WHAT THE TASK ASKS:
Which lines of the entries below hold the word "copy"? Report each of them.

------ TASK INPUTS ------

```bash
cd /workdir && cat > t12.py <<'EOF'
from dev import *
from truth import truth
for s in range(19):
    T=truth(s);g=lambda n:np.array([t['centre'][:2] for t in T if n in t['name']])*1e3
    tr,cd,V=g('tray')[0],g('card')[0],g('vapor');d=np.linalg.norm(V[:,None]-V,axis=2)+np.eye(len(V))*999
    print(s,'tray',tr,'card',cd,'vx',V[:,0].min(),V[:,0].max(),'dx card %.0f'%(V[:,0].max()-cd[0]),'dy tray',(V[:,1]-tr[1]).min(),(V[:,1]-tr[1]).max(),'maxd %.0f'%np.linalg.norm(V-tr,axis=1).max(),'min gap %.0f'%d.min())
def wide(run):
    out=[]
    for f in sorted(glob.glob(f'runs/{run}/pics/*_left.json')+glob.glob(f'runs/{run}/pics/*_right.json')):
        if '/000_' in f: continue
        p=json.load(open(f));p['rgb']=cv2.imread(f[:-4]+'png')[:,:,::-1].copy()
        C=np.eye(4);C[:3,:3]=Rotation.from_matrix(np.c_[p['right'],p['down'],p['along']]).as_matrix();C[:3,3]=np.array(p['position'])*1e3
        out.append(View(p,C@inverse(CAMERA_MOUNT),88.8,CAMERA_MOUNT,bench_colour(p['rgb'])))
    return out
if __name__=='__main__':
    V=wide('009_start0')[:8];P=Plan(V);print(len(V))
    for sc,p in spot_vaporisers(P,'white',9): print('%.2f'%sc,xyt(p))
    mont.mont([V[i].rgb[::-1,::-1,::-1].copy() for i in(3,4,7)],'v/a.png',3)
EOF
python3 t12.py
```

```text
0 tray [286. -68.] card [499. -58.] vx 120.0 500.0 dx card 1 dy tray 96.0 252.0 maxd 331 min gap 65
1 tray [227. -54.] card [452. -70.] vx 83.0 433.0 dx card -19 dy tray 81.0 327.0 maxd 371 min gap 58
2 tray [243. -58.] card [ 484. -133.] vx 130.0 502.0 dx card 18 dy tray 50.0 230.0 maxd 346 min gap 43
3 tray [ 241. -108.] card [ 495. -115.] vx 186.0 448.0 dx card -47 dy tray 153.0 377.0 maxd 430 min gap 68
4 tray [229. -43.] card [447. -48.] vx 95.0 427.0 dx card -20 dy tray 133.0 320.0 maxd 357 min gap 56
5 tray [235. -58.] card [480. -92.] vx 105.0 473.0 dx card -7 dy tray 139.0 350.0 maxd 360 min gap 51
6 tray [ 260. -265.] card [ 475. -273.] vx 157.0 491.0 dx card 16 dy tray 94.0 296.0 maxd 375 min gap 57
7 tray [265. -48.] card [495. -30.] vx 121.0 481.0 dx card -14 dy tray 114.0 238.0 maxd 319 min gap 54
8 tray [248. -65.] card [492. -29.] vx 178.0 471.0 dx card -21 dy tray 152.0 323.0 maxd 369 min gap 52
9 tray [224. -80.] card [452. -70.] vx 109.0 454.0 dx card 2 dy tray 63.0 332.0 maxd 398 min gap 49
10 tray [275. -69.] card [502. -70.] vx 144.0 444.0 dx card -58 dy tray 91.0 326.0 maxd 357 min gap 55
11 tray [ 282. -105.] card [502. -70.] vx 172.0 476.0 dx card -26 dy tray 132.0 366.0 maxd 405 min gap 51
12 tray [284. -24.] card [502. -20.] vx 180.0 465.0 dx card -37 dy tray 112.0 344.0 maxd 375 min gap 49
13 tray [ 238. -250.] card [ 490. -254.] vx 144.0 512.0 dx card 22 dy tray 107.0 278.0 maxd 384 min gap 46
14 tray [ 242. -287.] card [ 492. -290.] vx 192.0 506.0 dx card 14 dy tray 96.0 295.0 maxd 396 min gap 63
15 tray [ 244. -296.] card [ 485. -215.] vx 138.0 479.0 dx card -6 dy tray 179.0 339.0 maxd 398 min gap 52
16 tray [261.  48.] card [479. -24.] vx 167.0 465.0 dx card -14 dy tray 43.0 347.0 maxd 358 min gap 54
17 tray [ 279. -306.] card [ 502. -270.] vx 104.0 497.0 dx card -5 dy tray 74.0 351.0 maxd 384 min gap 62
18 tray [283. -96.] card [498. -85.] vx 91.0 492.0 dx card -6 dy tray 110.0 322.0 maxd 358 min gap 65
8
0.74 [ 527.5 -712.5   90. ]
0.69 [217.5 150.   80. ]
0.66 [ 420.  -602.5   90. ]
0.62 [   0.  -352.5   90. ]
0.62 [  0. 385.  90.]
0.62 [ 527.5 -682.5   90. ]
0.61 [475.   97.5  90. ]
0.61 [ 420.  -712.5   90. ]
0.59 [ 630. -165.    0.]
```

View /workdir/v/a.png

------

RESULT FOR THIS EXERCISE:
        p=json.load(open(f));p['rgb']=cv2.imread(f[:-4]+'png')[:,:,::-1].copy()
    mont.mont([V[i].rgb[::-1,::-1,::-1].copy() for i in(3,4,7)],'v/a.png',3)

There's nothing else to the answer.